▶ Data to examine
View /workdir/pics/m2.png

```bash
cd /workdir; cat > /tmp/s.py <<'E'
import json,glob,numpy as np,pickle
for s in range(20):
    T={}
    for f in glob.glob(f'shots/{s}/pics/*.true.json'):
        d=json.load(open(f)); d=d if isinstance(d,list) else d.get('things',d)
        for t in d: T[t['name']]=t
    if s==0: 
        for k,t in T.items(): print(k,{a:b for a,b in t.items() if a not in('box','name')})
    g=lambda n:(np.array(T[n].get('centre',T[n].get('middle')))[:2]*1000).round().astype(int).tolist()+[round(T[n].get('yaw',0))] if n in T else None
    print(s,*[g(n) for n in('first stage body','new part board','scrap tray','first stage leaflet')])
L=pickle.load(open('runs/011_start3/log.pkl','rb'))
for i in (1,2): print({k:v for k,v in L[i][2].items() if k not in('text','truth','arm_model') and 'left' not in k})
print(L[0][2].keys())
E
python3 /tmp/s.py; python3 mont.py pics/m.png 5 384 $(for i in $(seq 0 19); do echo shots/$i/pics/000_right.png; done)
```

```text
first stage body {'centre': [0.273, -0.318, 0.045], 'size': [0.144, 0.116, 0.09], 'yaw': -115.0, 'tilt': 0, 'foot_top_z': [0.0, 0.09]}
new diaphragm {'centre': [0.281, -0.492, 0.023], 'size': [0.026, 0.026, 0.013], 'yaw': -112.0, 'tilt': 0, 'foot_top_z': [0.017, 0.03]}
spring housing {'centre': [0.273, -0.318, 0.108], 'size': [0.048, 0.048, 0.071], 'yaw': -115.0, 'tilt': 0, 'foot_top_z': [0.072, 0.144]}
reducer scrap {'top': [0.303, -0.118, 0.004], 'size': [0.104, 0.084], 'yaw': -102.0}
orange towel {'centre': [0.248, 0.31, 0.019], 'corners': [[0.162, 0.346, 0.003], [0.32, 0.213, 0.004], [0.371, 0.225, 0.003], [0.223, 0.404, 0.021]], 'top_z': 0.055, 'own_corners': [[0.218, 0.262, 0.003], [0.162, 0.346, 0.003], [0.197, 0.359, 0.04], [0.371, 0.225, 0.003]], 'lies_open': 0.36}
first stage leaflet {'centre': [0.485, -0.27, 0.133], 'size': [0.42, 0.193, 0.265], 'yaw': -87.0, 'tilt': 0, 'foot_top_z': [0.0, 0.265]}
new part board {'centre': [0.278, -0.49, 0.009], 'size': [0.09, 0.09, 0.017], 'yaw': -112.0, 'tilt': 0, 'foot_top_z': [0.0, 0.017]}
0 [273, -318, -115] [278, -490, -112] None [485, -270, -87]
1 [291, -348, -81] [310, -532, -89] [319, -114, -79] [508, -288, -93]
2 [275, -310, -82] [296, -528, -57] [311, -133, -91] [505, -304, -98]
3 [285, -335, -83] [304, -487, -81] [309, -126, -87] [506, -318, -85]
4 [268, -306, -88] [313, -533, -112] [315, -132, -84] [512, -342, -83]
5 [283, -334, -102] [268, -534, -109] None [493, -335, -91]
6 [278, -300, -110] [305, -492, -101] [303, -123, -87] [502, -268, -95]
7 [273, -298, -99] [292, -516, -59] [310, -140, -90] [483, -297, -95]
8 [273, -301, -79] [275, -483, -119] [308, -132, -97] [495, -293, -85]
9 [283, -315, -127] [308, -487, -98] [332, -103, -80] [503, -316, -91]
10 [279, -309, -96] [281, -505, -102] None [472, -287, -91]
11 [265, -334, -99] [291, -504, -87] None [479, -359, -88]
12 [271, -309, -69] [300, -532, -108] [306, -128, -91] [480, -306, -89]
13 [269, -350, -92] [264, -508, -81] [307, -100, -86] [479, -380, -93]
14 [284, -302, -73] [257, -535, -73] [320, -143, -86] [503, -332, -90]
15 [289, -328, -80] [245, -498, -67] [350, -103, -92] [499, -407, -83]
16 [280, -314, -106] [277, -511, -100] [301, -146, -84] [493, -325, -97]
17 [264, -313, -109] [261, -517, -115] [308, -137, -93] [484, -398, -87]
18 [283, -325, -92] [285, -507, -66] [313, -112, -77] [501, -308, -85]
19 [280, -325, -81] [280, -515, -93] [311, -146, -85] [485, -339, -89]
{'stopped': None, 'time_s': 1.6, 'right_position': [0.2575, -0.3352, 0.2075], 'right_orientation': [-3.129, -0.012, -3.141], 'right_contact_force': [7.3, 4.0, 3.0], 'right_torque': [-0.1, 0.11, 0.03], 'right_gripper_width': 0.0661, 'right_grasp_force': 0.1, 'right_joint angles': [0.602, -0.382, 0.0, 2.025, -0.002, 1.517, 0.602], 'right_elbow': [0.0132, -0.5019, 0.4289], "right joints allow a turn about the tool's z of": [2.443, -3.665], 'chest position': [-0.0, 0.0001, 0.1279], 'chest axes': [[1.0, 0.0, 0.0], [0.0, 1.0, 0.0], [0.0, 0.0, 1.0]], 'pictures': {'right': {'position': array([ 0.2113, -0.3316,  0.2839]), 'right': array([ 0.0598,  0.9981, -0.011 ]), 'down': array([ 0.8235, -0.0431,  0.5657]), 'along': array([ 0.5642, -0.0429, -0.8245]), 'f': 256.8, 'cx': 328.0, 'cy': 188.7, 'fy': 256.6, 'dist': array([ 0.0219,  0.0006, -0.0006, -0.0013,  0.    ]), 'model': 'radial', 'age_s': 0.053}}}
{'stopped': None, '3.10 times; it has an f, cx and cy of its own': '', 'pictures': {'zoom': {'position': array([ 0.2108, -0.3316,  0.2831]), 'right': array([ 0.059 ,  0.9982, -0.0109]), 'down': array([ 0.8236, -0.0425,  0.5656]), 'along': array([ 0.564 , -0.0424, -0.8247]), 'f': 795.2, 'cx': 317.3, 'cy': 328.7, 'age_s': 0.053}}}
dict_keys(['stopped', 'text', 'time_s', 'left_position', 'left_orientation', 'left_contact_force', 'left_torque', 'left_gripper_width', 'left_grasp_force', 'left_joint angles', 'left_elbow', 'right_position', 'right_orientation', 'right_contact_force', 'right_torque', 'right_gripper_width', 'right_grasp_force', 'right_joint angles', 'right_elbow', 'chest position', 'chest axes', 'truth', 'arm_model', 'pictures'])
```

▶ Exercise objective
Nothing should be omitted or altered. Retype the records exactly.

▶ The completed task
View /workdir/pics/m2.png

```bash
cd /workdir; cat > /tmp/s.py <<'E'
import json,glob,numpy as np,pickle
for s in range(20):
    T={}
    for f in glob.glob(f'shots/{s}/pics/*.true.json'):
        d=json.load(open(f)); d=d if isinstance(d,list) else d.get('things',d)
        for t in d: T[t['name']]=t
    if s==0: 
        for k,t in T.items(): print(k,{a:b for a,b in t.items() if a not in('box','name')})
    g=lambda n:(np.array(T[n].get('centre',T[n].get('middle')))[:2]*1000).round().astype(int).tolist()+[round(T[n].get('yaw',0))] if n in T else None
    print(s,*[g(n) for n in('first stage body','new part board','scrap tray','first stage leaflet')])
L=pickle.load(open('runs/011_start3/log.pkl','rb'))
for i in (1,2): print({k:v for k,v in L[i][2].items() if k not in('text','truth','arm_model') and 'left' not in k})
print(L[0][2].keys())
E
python3 /tmp/s.py; python3 mont.py pics/m.png 5 384 $(for i in $(seq 0 19); do echo shots/$i/pics/000_right.png; done)
```

```text
first stage body {'centre': [0.273, -0.318, 0.045], 'size': [0.144, 0.116, 0.09], 'yaw': -115.0, 'tilt': 0, 'foot_top_z': [0.0, 0.09]}
new diaphragm {'centre': [0.281, -0.492, 0.023], 'size': [0.026, 0.026, 0.013], 'yaw': -112.0, 'tilt': 0, 'foot_top_z': [0.017, 0.03]}
spring housing {'centre': [0.273, -0.318, 0.108], 'size': [0.048, 0.048, 0.071], 'yaw': -115.0, 'tilt': 0, 'foot_top_z': [0.072, 0.144]}
reducer scrap {'top': [0.303, -0.118, 0.004], 'size': [0.104, 0.084], 'yaw': -102.0}
orange towel {'centre': [0.248, 0.31, 0.019], 'corners': [[0.162, 0.346, 0.003], [0.32, 0.213, 0.004], [0.371, 0.225, 0.003], [0.223, 0.404, 0.021]], 'top_z': 0.055, 'own_corners': [[0.218, 0.262, 0.003], [0.162, 0.346, 0.003], [0.197, 0.359, 0.04], [0.371, 0.225, 0.003]], 'lies_open': 0.36}
first stage leaflet {'centre': [0.485, -0.27, 0.133], 'size': [0.42, 0.193, 0.265], 'yaw': -87.0, 'tilt': 0, 'foot_top_z': [0.0, 0.265]}
new part board {'centre': [0.278, -0.49, 0.009], 'size': [0.09, 0.09, 0.017], 'yaw': -112.0, 'tilt': 0, 'foot_top_z': [0.0, 0.017]}
0 [273, -318, -115] [278, -490, -112] None [485, -270, -87]
1 [291, -348, -81] [310, -532, -89] [319, -114, -79] [508, -288, -93]
2 [275, -310, -82] [296, -528, -57] [311, -133, -91] [505, -304, -98]
3 [285, -335, -83] [304, -487, -81] [309, -126, -87] [506, -318, -85]
4 [268, -306, -88] [313, -533, -112] [315, -132, -84] [512, -342, -83]
5 [283, -334, -102] [268, -534, -109] None [493, -335, -91]
6 [278, -300, -110] [305, -492, -101] [303, -123, -87] [502, -268, -95]
7 [273, -298, -99] [292, -516, -59] [310, -140, -90] [483, -297, -95]
8 [273, -301, -79] [275, -483, -119] [308, -132, -97] [495, -293, -85]
9 [283, -315, -127] [308, -487, -98] [332, -103, -80] [503, -316, -91]
10 [279, -309, -96] [281, -505, -102] None [472, -287, -91]
11 [265, -334, -99] [291, -504, -87] None [479, -359, -88]
12 [271, -309, -69] [300, -532, -108] [306, -128, -91] [480, -306, -89]
13 [269, -350, -92] [264, -508, -81] [307, -100, -86] [479, -380, -93]
14 [284, -302, -73] [257, -535, -73] [320, -143, -86] [503, -332, -90]
15 [289, -328, -80] [245, -498, -67] [350, -103, -92] [499, -407, -83]
16 [280, -314, -106] [277, -511, -100] [301, -146, -84] [493, -325, -97]
17 [264, -313, -109] [261, -517, -115] [308, -137, -93] [484, -398, -87]
18 [283, -325, -92] [285, -507, -66] [313, -112, -77] [501, -308, -85]
19 [280, -325, -81] [280, -515, -93] [311, -146, -85] [485, -339, -89]
{'stopped': None, 'time_s': 1.6, 'right_position': [0.2575, -0.3352, 0.2075], 'right_orientation': [-3.129, -0.012, -3.141], 'right_contact_force': [7.3, 4.0, 3.0], 'right_torque': [-0.1, 0.11, 0.03], 'right_gripper_width': 0.0661, 'right_grasp_force': 0.1, 'right_joint angles': [0.602, -0.382, 0.0, 2.025, -0.002, 1.517, 0.602], 'right_elbow': [0.0132, -0.5019, 0.4289], "right joints allow a turn about the tool's z of": [2.443, -3.665], 'chest position': [-0.0, 0.0001, 0.1279], 'chest axes': [[1.0, 0.0, 0.0], [0.0, 1.0, 0.0], [0.0, 0.0, 1.0]], 'pictures': {'right': {'position': array([ 0.2113, -0.3316,  0.2839]), 'right': array([ 0.0598,  0.9981, -0.011 ]), 'down': array([ 0.8235, -0.0431,  0.5657]), 'along': array([ 0.5642, -0.0429, -0.8245]), 'f': 256.8, 'cx': 328.0, 'cy': 188.7, 'fy': 256.6, 'dist': array([ 0.0219,  0.0006, -0.0006, -0.0013,  0.    ]), 'model': 'radial', 'age_s': 0.053}}}
{'stopped': None, '3.10 times; it has an f, cx and cy of its own': '', 'pictures': {'zoom': {'position': array([ 0.2108, -0.3316,  0.2831]), 'right': array([ 0.059 ,  0.9982, -0.0109]), 'down': array([ 0.8236, -0.0425,  0.5656]), 'along': array([ 0.564 , -0.0424, -0.8247]), 'f': 795.2, 'cx': 317.3, 'cy': 328.7, 'age_s': 0.053}}}
dict_keys(['stopped', 'text', 'time_s', 'left_position', 'left_orientation', 'left_contact_force', 'left_torque', 'left_gripper_width', 'left_grasp_force', 'left_joint angles', 'left_elbow', 'right_position', 'right_orientation', 'right_contact_force', 'right_torque', 'right_gripper_width', 'right_grasp_force', 'right_joint angles', 'right_elbow', 'chest position', 'chest axes', 'truth', 'arm_model', 'pictures'])
```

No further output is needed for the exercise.